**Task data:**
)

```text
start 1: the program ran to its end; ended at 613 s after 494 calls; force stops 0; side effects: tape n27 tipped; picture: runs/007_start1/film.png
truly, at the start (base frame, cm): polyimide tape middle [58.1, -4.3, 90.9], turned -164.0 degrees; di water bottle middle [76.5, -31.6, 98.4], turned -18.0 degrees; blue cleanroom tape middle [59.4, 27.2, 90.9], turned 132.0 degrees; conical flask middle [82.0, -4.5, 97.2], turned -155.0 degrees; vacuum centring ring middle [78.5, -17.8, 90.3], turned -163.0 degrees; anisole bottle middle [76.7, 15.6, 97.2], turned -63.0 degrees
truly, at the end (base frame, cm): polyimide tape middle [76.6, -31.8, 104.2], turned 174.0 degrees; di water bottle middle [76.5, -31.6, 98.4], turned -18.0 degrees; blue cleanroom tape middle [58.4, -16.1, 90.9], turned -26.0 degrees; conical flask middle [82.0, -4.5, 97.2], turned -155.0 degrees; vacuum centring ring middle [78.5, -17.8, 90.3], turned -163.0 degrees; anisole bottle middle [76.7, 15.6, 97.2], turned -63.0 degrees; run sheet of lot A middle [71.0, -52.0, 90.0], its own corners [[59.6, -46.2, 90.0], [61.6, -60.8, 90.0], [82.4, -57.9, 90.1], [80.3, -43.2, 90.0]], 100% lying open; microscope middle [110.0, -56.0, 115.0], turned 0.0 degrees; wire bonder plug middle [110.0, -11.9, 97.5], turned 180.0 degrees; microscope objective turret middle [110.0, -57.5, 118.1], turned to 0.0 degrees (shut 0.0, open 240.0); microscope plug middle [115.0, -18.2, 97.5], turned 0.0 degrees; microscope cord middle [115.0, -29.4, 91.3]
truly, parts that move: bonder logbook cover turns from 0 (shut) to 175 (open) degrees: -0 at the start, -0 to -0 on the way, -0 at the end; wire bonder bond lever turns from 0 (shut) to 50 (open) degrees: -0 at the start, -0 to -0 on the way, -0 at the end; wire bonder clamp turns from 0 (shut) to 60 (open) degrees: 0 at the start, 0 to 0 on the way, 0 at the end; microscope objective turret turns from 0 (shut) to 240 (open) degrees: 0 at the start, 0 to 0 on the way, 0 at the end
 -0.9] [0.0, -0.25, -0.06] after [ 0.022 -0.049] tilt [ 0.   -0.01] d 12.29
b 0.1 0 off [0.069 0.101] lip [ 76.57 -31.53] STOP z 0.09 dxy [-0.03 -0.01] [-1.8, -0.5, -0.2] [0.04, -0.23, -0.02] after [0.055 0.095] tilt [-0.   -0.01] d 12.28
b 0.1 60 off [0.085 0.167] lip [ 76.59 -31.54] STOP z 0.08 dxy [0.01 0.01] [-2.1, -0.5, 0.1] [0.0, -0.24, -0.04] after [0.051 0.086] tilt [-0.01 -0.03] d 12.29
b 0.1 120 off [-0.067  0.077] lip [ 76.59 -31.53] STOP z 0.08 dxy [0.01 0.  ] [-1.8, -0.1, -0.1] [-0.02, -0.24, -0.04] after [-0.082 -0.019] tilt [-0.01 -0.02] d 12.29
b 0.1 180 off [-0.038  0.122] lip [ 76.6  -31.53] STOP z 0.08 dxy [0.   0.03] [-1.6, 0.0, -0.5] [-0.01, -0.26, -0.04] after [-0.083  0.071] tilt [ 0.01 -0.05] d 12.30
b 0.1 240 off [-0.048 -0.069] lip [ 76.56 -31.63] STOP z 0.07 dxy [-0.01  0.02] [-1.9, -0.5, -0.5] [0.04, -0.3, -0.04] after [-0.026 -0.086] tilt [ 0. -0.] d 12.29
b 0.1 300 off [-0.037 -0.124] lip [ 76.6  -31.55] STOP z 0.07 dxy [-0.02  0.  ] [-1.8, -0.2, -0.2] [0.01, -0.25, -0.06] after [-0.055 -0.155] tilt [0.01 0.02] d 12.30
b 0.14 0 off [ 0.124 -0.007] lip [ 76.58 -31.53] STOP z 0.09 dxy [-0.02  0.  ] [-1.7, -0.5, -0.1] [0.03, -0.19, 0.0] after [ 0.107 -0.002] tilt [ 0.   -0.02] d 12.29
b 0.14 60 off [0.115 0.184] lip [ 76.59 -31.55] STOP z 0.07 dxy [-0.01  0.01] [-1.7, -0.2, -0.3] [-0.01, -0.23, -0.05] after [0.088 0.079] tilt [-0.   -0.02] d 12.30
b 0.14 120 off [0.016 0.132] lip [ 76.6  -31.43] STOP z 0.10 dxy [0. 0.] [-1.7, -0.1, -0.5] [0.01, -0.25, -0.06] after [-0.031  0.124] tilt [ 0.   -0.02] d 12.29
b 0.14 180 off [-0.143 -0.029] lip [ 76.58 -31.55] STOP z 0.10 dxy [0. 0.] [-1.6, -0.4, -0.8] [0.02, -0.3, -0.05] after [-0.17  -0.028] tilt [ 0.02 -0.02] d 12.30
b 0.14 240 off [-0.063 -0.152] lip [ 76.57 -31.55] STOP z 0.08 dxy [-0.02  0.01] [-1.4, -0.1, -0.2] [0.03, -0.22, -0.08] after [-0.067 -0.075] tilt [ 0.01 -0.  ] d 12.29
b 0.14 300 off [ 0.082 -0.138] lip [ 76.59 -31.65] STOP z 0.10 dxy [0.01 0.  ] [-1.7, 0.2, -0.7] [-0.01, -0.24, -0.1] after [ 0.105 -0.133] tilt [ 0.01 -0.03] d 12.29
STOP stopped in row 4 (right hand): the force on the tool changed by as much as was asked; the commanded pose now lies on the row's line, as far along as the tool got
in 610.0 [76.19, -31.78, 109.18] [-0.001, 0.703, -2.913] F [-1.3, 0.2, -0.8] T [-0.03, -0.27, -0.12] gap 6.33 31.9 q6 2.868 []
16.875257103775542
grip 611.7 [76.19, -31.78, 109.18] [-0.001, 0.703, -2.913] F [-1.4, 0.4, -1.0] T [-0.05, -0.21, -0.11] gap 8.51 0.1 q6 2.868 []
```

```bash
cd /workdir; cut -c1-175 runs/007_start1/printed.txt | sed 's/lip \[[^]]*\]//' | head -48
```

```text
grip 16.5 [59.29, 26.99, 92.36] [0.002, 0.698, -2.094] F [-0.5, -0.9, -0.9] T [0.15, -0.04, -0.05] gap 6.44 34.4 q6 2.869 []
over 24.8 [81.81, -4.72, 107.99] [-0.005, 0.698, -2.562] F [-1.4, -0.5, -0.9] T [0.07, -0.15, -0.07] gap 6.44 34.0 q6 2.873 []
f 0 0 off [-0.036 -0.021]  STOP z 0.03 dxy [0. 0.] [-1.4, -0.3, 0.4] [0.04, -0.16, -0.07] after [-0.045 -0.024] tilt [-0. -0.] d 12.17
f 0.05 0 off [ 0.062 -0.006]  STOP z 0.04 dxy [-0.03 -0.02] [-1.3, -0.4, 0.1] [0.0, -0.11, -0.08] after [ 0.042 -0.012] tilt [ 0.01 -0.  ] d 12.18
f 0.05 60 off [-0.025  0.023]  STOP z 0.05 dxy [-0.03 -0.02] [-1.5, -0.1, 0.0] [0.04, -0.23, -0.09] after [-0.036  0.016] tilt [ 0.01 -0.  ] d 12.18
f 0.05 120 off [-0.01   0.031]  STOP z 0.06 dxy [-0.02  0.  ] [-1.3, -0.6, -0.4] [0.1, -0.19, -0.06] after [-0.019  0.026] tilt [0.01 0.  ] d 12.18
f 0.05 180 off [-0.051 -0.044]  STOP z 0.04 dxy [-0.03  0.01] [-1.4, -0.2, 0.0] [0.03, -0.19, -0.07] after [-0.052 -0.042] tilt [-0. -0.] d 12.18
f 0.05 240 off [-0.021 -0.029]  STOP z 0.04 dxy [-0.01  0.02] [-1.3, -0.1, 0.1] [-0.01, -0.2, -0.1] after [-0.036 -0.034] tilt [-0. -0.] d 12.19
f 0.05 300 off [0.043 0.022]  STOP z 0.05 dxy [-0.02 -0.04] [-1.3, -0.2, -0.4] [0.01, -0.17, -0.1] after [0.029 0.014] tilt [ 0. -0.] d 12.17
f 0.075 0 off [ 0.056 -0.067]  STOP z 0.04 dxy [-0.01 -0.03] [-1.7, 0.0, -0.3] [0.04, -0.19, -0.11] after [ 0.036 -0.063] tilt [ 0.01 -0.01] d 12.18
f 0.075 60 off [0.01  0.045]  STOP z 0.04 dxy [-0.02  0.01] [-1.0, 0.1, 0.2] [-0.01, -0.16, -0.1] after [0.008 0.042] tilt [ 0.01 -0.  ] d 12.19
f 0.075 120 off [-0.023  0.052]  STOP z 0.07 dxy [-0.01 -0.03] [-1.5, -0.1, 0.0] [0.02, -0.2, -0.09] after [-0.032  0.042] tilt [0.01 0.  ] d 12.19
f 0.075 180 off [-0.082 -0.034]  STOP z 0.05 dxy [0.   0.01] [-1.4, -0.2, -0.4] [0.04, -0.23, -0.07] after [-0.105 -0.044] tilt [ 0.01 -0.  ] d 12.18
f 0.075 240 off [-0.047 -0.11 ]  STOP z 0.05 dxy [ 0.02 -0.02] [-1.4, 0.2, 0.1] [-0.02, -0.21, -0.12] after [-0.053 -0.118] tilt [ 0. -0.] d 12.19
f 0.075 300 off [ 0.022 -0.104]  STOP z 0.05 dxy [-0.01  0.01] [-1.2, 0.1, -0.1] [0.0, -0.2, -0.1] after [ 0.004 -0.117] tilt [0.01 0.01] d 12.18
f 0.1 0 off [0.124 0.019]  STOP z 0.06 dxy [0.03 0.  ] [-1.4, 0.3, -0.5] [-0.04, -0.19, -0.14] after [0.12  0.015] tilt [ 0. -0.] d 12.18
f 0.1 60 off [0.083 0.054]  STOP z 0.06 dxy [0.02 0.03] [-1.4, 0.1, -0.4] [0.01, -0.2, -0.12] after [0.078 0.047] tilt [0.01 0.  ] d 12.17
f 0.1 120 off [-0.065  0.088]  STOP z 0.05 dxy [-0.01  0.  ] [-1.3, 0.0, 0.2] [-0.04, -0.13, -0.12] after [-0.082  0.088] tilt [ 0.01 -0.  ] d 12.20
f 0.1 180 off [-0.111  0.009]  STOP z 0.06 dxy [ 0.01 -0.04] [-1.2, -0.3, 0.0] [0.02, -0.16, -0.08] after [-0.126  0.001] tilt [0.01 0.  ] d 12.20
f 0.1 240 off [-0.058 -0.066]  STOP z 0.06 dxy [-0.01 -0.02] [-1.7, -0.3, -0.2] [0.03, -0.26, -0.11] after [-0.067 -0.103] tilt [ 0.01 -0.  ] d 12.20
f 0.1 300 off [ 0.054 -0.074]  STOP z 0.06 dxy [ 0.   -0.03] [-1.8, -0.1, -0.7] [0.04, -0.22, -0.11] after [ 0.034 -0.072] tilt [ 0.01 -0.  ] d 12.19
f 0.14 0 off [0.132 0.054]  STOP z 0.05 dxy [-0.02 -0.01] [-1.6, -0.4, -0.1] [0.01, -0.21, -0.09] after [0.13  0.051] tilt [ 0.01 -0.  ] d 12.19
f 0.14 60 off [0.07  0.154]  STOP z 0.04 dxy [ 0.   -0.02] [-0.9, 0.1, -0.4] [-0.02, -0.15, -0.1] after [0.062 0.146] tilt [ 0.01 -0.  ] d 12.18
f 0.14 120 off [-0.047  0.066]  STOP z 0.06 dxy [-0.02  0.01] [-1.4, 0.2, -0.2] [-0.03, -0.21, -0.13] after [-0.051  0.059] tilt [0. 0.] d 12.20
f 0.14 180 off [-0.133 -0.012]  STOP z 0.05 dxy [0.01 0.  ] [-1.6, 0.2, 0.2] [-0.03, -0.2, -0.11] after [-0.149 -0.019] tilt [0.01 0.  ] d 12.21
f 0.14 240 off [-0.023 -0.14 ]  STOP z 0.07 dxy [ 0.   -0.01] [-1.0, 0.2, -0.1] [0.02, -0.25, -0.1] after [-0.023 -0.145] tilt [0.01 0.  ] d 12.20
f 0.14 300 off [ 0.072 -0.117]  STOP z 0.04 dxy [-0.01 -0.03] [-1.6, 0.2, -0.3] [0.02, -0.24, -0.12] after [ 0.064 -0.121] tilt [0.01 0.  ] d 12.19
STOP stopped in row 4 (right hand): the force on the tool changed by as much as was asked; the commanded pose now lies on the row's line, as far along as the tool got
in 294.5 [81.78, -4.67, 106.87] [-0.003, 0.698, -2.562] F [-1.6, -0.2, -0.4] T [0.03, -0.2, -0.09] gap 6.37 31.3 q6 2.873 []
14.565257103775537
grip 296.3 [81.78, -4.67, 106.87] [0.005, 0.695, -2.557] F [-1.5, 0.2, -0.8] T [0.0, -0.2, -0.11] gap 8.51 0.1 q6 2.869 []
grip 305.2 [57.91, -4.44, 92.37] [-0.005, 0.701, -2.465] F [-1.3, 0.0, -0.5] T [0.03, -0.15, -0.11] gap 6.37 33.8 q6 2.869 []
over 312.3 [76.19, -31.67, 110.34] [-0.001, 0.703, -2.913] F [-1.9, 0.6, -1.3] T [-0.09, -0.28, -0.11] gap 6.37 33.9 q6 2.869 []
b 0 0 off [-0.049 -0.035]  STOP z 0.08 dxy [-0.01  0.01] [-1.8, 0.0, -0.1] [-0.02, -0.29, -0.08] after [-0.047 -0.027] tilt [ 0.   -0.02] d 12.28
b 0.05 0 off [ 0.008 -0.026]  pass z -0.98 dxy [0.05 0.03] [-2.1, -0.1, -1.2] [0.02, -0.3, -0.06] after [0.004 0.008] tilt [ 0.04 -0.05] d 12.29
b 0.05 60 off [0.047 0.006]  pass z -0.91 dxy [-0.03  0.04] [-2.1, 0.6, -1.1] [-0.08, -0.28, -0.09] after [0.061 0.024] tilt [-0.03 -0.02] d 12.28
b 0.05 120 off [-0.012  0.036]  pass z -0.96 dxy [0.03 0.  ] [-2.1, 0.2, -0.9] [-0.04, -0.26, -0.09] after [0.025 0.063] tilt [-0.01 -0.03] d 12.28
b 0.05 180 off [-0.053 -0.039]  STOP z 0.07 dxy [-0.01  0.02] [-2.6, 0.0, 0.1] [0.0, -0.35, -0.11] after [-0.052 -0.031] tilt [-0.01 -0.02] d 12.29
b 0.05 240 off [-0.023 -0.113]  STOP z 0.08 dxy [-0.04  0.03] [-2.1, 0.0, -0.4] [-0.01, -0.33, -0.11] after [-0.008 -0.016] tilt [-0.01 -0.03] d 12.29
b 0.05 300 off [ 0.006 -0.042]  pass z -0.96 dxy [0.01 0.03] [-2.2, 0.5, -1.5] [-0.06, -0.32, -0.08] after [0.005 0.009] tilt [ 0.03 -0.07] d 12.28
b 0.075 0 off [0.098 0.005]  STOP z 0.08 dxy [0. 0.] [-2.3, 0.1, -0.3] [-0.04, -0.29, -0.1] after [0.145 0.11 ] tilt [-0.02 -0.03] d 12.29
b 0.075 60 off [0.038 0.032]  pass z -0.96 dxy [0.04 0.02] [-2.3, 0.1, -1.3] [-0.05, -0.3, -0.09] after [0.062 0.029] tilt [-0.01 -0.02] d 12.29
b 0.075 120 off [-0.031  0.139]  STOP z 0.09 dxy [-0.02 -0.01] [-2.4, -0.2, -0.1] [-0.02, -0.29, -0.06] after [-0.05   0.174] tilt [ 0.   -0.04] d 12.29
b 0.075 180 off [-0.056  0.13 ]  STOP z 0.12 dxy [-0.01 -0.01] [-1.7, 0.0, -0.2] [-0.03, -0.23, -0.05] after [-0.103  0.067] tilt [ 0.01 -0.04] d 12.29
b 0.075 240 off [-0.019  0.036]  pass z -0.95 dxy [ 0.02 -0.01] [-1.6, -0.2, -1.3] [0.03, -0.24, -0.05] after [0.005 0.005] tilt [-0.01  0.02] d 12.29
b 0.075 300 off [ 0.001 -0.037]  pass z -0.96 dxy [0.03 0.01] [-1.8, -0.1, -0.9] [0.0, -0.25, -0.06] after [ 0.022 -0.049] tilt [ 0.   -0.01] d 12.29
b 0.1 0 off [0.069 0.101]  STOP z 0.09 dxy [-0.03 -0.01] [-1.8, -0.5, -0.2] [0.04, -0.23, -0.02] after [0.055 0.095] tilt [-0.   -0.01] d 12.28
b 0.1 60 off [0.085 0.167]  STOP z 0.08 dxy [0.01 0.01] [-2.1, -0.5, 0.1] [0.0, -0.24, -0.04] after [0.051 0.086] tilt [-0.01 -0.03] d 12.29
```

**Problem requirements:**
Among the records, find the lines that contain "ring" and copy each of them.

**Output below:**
truly, at the start (base frame, cm): polyimide tape middle [58.1, -4.3, 90.9], turned -164.0 degrees; di water bottle middle [76.5, -31.6, 98.4], turned -18.0 degrees; blue cleanroom tape middle [59.4, 27.2, 90.9], turned 132.0 degrees; conical flask middle [82.0, -4.5, 97.2], turned -155.0 degrees; vacuum centring ring middle [78.5, -17.8, 90.3], turned -163.0 degrees; anisole bottle middle [76.7, 15.6, 97.2], turned -63.0 degrees
truly, at the end (base frame, cm): polyimide tape middle [76.6, -31.8, 104.2], turned 174.0 degrees; di water bottle middle [76.5, -31.6, 98.4], turned -18.0 degrees; blue cleanroom tape middle [58.4, -16.1, 90.9], turned -26.0 degrees; conical flask middle [82.0, -4.5, 97.2], turned -155.0 degrees; vacuum centring ring middle [78.5, -17.8, 90.3], turned -163.0 degrees; anisole bottle middle [76.7, 15.6, 97.2], turned -63.0 degrees; run sheet of lot A middle [71.0, -52.0, 90.0], its own corners [[59.6, -46.2, 90.0], [61.6, -60.8, 90.0], [82.4, -57.9, 90.1], [80.3, -43.2, 90.0]], 100% lying open; microscope middle [110.0, -56.0, 115.0], turned 0.0 degrees; wire bonder plug middle [110.0, -11.9, 97.5], turned 180.0 degrees; microscope objective turret middle [110.0, -57.5, 118.1], turned to 0.0 degrees (shut 0.0, open 240.0); microscope plug middle [115.0, -18.2, 97.5], turned 0.0 degrees; microscope cord middle [115.0, -29.4, 91.3]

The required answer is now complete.